Leah Litman's avatar
Leah Litman
May 13, 2026
∙ Paid

The week after his Court issued a decision that has enabled more antidemocratic gerrymandering, US Supreme Court Chief Justice John Roberts publicly lamented that the country wrongly views the justices as “political actors.”

Methinks the Chief Justice does protest too much.

Speaking at a judicial conference, Roberts challenged the oft-expressed view that Supreme Court justices are just like everyone else — that they have political views and that their decision-making is influenced by those political views, rather than being declarations of some objective legal truth. “At a very basic level, people think we’re making policy decisions, [that] we’re saying we think this is what things should be as opposed to this is what the law provides,” he said. Essentially, he insists that there’s a fundamental difference between the justices and politicians who are elected to office.

But in fact, there’s a long history of Supreme Court justices being political actors of the kind that Roberts describes. Before becoming justices, they worked elsewhere in government to advance their political views, and once on the Court they advanced those same views in the language of the law. The Roberts Court is no exception. Indeed, the Roberts Court is now a partisan institution in addition to a political one.

Even aside from the justices’ political views influencing their decisions, there’s no getting around the fact that the justices’ decisions influence our politics, which makes them part of the political system, rather than above it.
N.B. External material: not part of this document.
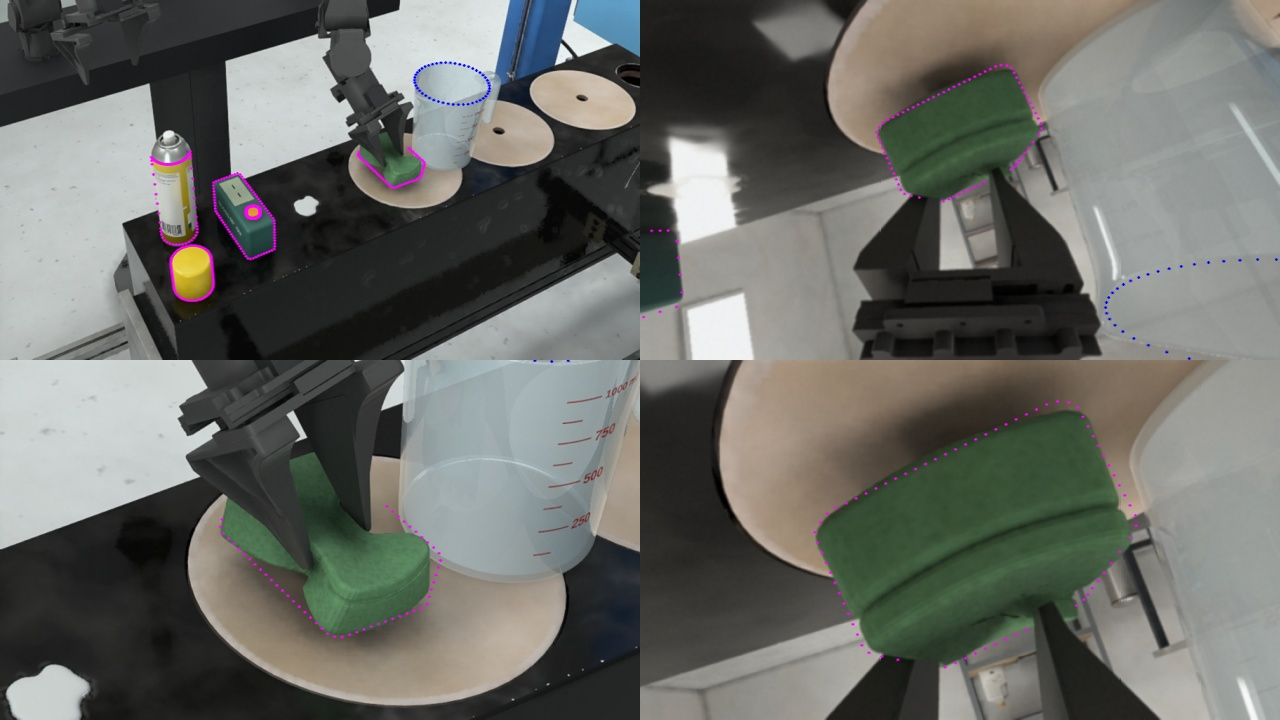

Justices with political backgrounds

The very first Chief Justice of the Supreme Court, John Jay, was a political actor before, during, and after his tenure as Chief. Before serving on the Court, Jay was the President of the Continental Congress. While on the Supreme Court, he negotiated a treaty with Great Britain, and later resigned from the Court to become the Governor of New York.

While most justices haven’t simultaneously served as foreign diplomats or gone on to governorships, Jay was not unique in having held an obviously political role before his time on the Court. William Howard Taft was President of the United States before he became Chief Justice, and John Marshall was the Secretary of State before he took on the same role. Indeed, as Secretary of State, Marshall helped the Adams administration develop the court reforms that were at issue in Marbury v. Madison, where Marshall himself authored the opinion that first established the Court’s authority to declare laws unconstitutional.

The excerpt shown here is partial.